The FSA has warned advisers against relying on risk-profiling tools after identifying weaknesses in nine out of 11 tools it reviewed.

It published the findings of the review last week as part of a guidance consultation paper. The review looked at tools designed in-house by firms and those provided by third-parties, including platforms.

The regulator declined to specify which tools it found to have weaknesses but the paper includes examples of good and bad practice to help firms gauge if their processes are suitable.

The FSA says: “Tools can usefully aid discussions with customers by helping to provide structure and promote consistency. But they often have limitations which mean there are circumstances in which they may produce flawed results.

“Where firms rely on tools they need to ensure they are actively mitigating any limitations through the suitability assessment and ’know your customer’ process.”

The proposed guidance has been compiled based on cases from previous thematic work and a sample of riskprofiling and asset allocation methodologies used by banks, insurers, IFAs, discretionary and advisory investment managers, networks, platform providers and third-party tool providers.

The FSA also reviewed files from within firms where it had previously identified suitability assessment failings.

It found that of 366 investment files found to be unsuitable between March 2008 and September 2010, over half were deemed unsuitable because the investment selection failed to meet the customer’s attitude to risk.

The FSA acknowledges these figures may not reflect the quality of discretionary management or pension and investment advice across the whole of the market, as the review in some cases focused on higher-risk firms.
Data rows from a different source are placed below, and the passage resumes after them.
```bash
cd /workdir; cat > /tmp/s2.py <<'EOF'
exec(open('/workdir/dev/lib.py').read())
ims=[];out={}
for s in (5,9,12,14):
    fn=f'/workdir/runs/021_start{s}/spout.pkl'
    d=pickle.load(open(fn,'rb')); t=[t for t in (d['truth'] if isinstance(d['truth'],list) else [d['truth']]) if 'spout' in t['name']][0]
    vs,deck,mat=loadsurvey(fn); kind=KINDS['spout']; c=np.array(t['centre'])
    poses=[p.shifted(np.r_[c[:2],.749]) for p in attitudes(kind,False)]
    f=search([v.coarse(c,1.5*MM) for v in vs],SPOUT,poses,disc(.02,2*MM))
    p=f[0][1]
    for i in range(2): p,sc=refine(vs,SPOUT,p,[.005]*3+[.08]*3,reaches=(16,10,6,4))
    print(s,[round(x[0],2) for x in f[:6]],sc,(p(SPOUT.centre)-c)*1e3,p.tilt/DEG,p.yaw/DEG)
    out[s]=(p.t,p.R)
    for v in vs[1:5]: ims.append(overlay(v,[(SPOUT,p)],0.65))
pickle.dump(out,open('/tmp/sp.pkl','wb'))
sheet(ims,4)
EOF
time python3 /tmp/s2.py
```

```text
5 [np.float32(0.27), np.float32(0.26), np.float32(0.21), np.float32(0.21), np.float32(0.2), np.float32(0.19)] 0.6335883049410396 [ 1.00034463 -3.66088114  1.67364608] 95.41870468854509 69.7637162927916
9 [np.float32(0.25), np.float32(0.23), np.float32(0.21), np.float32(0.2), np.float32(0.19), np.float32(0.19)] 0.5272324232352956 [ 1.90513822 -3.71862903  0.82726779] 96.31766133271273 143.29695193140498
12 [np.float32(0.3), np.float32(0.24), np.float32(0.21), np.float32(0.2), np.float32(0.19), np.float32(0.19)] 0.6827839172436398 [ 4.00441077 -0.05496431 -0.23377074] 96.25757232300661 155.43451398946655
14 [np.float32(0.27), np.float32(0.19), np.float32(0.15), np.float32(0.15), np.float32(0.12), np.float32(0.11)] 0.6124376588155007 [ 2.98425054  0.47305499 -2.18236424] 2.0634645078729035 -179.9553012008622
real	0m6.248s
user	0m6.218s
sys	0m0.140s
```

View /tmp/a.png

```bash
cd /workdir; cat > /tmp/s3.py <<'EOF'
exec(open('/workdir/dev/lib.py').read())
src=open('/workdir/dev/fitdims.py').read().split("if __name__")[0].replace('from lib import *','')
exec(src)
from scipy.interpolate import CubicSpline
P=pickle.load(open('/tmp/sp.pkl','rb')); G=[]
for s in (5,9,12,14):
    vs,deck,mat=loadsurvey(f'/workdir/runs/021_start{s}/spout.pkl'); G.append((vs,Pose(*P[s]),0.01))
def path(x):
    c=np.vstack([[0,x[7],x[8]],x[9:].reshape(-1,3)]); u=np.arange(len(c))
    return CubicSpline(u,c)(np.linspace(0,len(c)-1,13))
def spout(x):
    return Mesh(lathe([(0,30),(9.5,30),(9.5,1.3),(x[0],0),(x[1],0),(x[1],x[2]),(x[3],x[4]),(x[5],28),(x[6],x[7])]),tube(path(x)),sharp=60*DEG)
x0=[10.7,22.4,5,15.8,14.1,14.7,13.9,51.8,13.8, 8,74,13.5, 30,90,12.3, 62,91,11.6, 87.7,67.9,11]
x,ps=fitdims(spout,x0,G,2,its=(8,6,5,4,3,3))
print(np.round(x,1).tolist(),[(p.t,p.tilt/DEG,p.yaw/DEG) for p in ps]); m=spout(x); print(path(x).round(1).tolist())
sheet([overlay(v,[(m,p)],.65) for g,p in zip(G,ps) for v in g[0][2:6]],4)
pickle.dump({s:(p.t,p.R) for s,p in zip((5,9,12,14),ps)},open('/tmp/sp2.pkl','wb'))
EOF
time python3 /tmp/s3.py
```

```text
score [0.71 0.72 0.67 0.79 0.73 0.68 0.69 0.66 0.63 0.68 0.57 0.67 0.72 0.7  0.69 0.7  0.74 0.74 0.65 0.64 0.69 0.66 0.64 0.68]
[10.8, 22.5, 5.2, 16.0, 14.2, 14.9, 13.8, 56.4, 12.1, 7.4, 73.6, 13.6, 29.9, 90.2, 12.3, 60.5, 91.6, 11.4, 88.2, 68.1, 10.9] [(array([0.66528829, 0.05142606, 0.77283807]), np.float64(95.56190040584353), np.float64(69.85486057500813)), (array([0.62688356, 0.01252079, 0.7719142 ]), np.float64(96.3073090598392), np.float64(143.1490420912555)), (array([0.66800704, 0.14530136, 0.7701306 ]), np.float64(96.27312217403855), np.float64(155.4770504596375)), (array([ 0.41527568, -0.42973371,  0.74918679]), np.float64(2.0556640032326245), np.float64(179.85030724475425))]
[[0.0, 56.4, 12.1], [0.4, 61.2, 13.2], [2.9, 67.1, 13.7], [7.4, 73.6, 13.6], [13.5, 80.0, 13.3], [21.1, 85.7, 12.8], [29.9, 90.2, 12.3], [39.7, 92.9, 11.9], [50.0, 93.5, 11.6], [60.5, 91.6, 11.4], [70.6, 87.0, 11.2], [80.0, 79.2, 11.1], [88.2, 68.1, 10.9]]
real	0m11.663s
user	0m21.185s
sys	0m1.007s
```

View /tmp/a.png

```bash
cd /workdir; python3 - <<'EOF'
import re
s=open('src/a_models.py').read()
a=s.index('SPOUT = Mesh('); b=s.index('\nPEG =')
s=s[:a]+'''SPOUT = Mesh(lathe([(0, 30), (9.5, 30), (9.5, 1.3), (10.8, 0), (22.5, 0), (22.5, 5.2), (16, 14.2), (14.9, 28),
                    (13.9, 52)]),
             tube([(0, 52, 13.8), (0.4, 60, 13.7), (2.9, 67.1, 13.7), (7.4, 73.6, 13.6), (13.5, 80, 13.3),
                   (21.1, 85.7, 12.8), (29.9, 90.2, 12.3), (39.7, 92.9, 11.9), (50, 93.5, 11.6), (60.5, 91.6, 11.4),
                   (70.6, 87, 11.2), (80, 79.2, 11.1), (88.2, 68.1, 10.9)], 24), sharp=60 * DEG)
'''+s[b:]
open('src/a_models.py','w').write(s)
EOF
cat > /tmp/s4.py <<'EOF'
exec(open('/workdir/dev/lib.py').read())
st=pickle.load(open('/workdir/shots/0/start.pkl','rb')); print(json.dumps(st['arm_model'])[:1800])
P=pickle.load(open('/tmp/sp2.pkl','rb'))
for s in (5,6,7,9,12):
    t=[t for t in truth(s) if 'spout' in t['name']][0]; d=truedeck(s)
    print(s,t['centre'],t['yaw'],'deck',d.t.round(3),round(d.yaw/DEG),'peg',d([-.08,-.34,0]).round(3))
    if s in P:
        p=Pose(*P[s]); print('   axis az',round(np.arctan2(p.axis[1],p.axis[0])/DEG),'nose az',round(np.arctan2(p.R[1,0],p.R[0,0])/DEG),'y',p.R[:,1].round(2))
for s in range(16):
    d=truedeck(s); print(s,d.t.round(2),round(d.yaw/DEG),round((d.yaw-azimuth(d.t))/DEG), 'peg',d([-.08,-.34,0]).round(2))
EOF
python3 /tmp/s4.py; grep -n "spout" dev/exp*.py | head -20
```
Despite this, the regulator says the level of failure in this area is “unacceptable”.

It found many firms it reviewed considered attitude to risk but did not take into account the client’s ability to absorb a fall in the value of their investment. The FSA argues investment selection should reflect both the clients’ willingness to take risk and their ability to do so.

It expresses concerns that client risk questionnaires often use poor question and answer options, have over-sensitive scoring or attribute inappropriate weighting to answers.

The FSA also says some firms are failing to have a robust process in place to identify customers who would be better off putting their money in cash deposits because they have a low appetite for risk.

Others areas of concern highlighted by the FSA guidance include poor description of risk categories and a failure to match the asset allocation with the customer’s risk profile.

The FSA is also concerned some firms focus too much on customers’ risk profile and do not take account of their other needs, for example those better suited to paying down debt rather than investing.

It says: “As we apply our intrusive and intensive supervisory approach, we will be looking to see how firms have acted on this report. We will consider, for example, whether firms have robust procedures, tools and risk category descriptions to establish and check the level of risk a customer is willing and able to take, as well as assessing the suitability of investment selections.

“We expect to see improvements in the standards of advice and private client discretionary management and will continue to take tough action where we identify poor practice.”

Firms wanting to respond to the guidance consultation should do so by January 28.

Finance & Technology Research Centre director Ian McKenna says: “I would hope that this marks the start of the dialogue between the FSA and the industry around risk-profiling tools rather than simply a brief foray into the area.

“Ultimately, it is essential that firms understand the process that is going on. Some of these tools are complicated and there are real risks if firms just adopt tools without getting to grips with how they work.”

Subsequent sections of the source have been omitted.